Unfortunately, in the eye of the Allied prosecutors and judges, Lee was a subject of the Japanese emperor like any other with a Japanese name (forced upon him by the despised governor-general).

Most POW abuse cases were based on affidavits by the repatriated POWs without cross examination (to be fair, it would have been logistically difficult if not impossible to summon thousands of witnesses as in ordinary trials).

Remarkably, the prosecution accused Lee of being a camp commandant or alternatively claimed that “by reason of his strong personality he usurped that position and actually ran the camp.”

Although Lee was certainly guilty of beating POWs, it was a daily routine in the Imperial Japanese Army, and he too was his superiors’ punch bag.

Regarding the more serious accusation of systematic slave labor and denial of life essentials, it was the outcome of Tokyo’s POW policy, of which Lee, a hapless colonial, had no say.

Lee’s defense counsel pleaded the court thus: “He himself is one of the sacrifices of the war. He was forced to serve in the Japanese Army … To have heavy sentence to this pitiable Korean is a profanation of the law.” The plea went unheard.

Six decades later, a group of Koreans and Japanese gathered on a pleasant October weekend at a Buddhist temple in Tokyo to mourn the executed war criminals.
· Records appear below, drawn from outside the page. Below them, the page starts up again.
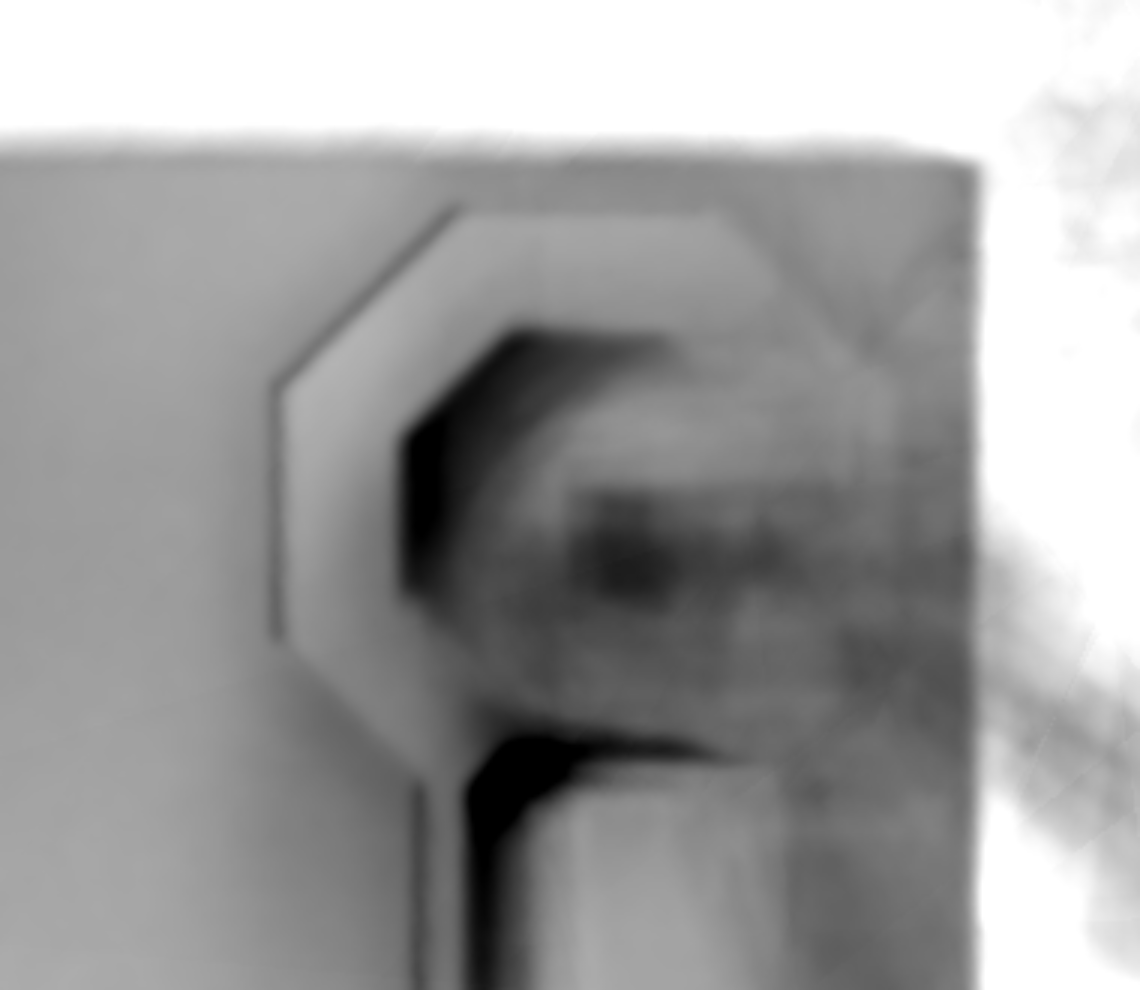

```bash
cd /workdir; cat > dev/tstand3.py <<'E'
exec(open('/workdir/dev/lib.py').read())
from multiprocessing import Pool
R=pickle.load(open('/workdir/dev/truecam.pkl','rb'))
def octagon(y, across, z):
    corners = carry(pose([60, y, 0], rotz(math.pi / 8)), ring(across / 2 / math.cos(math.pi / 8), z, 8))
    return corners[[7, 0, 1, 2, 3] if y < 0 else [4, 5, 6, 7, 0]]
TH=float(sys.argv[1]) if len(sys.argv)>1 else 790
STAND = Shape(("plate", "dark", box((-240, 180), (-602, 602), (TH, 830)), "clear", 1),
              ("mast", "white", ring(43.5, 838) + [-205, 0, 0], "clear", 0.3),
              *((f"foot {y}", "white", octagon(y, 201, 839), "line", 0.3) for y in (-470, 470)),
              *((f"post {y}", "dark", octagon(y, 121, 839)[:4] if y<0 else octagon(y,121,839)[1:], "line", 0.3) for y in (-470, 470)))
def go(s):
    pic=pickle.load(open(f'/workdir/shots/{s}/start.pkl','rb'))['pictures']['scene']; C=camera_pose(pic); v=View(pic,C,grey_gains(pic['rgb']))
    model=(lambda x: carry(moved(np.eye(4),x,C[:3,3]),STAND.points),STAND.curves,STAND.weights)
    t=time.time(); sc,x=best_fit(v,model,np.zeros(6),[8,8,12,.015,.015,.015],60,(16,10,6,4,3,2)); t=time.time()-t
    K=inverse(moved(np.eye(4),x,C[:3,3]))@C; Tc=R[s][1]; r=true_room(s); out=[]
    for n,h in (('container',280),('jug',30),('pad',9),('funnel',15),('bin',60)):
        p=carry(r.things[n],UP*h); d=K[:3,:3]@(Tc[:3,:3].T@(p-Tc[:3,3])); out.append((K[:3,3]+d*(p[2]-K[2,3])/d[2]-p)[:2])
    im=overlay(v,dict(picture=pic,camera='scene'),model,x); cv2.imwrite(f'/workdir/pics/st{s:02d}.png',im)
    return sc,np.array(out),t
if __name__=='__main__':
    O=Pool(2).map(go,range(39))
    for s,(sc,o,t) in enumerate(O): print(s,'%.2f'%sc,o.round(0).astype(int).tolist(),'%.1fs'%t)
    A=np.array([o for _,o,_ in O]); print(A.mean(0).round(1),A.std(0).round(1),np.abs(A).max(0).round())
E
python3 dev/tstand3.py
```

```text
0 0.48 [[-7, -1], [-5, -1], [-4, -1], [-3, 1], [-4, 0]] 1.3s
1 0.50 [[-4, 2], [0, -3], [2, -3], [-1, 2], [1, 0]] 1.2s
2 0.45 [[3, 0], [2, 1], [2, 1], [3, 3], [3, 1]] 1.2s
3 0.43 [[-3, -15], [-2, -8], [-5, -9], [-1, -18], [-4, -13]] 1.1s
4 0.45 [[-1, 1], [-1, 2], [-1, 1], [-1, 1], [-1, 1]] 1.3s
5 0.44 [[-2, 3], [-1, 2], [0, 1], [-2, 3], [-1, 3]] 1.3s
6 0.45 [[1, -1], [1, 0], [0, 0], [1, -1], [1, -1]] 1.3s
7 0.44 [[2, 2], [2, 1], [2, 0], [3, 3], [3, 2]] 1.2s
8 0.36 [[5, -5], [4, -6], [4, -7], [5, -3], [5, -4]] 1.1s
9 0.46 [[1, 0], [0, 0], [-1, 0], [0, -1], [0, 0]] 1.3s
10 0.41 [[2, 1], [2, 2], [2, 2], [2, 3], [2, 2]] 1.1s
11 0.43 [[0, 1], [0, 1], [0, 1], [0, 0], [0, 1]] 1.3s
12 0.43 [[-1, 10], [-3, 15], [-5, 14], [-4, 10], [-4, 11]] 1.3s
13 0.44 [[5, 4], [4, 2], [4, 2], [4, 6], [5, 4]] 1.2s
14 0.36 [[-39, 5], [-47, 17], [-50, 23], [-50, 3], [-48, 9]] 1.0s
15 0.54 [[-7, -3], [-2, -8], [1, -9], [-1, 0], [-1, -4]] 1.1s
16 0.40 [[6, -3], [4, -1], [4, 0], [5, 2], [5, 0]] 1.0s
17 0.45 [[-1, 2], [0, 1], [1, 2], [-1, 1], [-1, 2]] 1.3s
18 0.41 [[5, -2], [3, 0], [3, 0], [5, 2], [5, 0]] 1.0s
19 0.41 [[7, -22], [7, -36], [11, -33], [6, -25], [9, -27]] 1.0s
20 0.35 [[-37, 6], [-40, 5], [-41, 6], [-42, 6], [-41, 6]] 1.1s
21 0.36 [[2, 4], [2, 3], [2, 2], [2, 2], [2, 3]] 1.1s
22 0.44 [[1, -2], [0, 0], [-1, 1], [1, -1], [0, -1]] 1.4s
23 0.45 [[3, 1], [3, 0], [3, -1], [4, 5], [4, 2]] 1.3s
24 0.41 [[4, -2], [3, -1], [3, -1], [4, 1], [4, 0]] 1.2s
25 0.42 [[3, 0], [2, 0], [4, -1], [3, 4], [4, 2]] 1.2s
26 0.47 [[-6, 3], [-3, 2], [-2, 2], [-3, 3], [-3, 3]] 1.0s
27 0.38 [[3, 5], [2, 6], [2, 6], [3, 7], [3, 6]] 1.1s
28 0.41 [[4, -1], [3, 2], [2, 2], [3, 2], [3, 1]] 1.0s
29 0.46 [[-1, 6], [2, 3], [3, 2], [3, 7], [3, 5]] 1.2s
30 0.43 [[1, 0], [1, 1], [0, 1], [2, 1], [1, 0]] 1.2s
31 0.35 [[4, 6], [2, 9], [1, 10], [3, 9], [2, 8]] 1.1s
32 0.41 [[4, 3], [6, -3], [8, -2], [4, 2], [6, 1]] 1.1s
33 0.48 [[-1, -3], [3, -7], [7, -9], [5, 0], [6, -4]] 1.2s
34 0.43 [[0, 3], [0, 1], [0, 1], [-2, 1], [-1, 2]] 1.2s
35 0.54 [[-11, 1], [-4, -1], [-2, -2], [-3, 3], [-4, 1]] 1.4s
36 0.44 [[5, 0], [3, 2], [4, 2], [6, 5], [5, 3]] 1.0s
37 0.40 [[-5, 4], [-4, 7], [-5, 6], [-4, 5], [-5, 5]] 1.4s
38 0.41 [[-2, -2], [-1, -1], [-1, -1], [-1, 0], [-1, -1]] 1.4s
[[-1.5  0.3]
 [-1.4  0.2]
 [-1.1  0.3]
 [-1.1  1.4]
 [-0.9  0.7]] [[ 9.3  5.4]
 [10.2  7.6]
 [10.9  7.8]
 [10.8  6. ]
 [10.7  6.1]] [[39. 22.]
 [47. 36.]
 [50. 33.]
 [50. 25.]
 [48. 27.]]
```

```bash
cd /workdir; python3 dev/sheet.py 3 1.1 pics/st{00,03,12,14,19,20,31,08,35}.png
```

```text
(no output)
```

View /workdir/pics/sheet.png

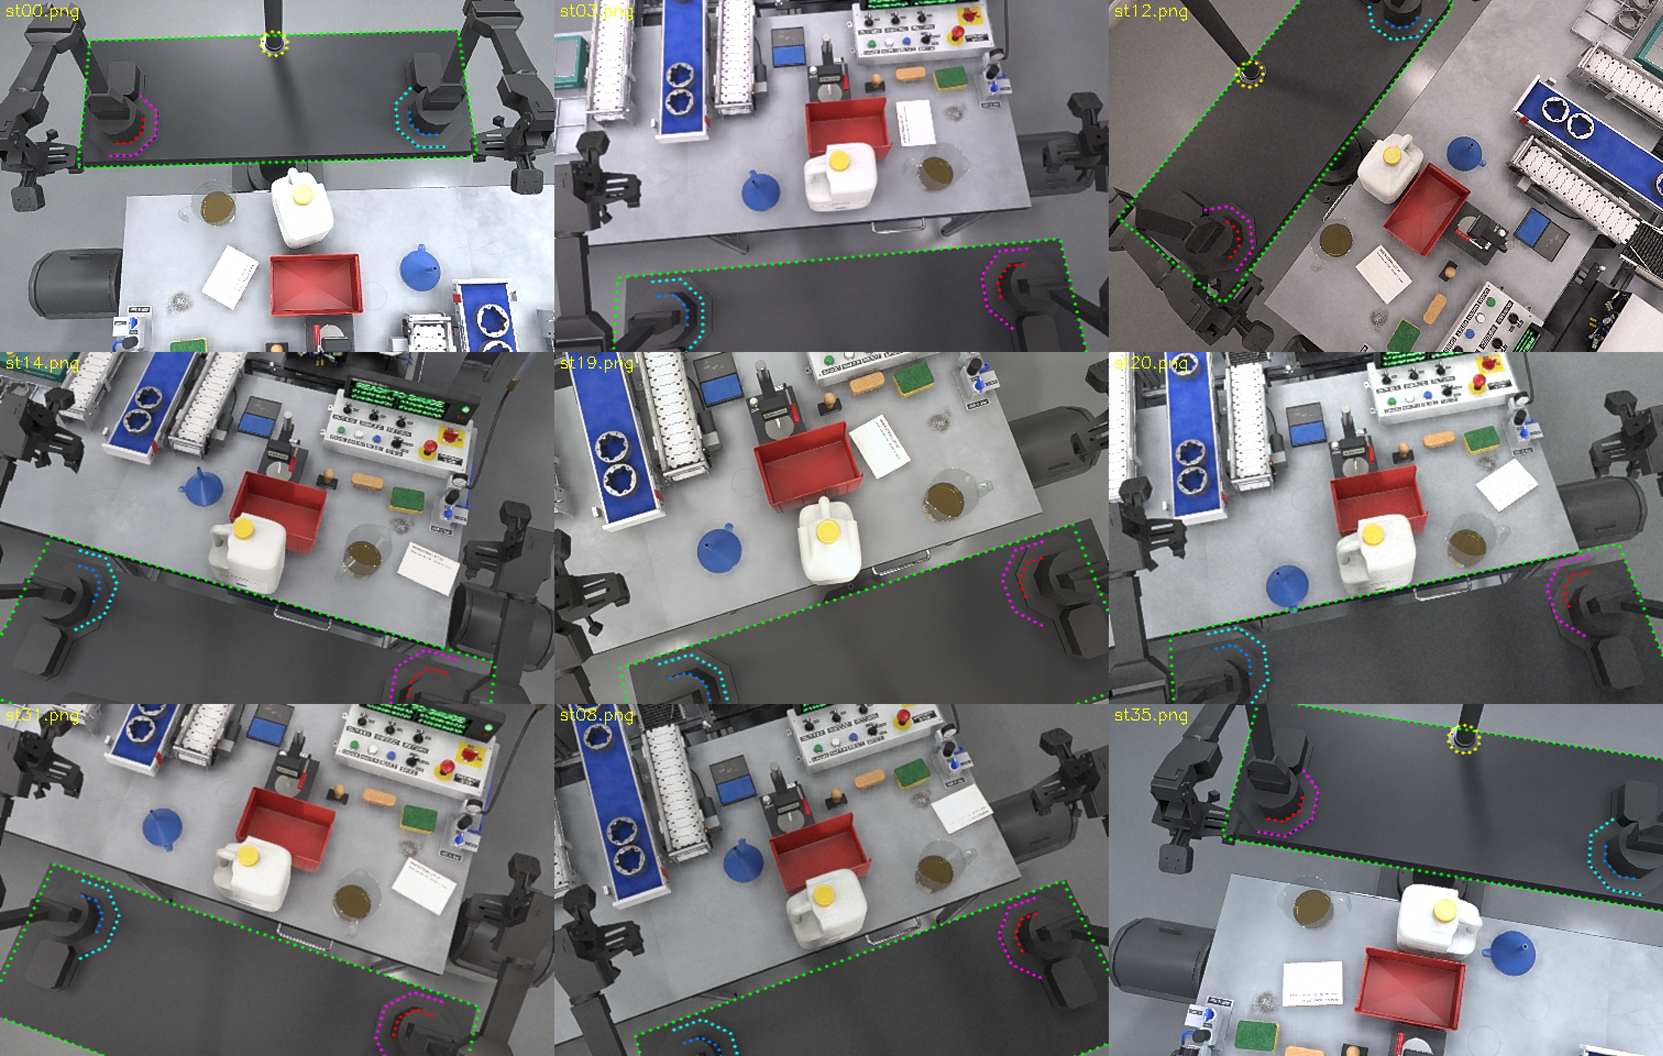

The two sides did not seem at ease with each other. The address by the Japanese representative dwelled upon the recent earthquake tragedy and the need to pull together as a nation. The Korean counterpart began his with the condemnation of Japan’s war of aggression that turned them into war criminals.

Following the end of Allied occupation in 1952, the Japanese government resumed the payment of benefits to its convicted war criminals that had been banned by the Allies, but excluded the Korean and Taiwanese ones, having unilaterally deprived them of their Japanese nationality in 1952.

In fact, Japan cut all benefits to the hundreds of thousands of former colonial veterans from Korea and Taiwan in stark contrast to the practice of other past colonial powers such as the United States, Britain, France, Germany and Italy. So much for the samurai code of honor.

Even after their release, Lee and his colleagues could not return home, where they had been labeled “Japanese collaborators” because of their war-crimes convictions. To the Japanese government and public, they were unwelcome “garlic-smelling Koreans.”

Stranded in an alien land, some killed themselves in despair or ended their lives in a mental asylum. The others eked out a living through hard work. One by one, they died leaving Lee as one of the last remaining survivors.

After the mourning service, the attendants went for lunch together. When asked if he thinks Japan had waged a war of aggression, a surviving Japanese war criminal pondered for a while and then replied that it was difficult to answer ― an unsurprising response in a nation that still cannot come to terms with its war past.

In contrast, Lee admits that regardless of the circumstances, he bore responsibility for the inhumane treatment of the prisoners. In 1991 he visited Australia to deliver his personal apology to Lt. Col. Dunlop, a surviving Hintok POW.

“Mr. Lee,” writes Prof. Utsumi Aiko of Keisen University, “came to accept that he was a wrongdoer as well as a victim.”

In 2006 a report by the truth commission set up by the Korean government found that 83 Korean prison guards including Lee were victims of forced mobilization exonerating them from the charge of Japanese collaboration. It was a belated but meaningful victory.

Lee, 86, is now pushing to pass a symbolic compensation legislation in the Japanese Diet. He and the surviving family members demand Japan’s apology for making them work as prison guards in cruel and impossible conditions and abandoning them after the war. “This will be the final task of my life,” he said.

Shin Hee-seok studies international law at Yonsei University in Seoul. He was recently discharged as first lieutenant of the Republic of Korea Air Force.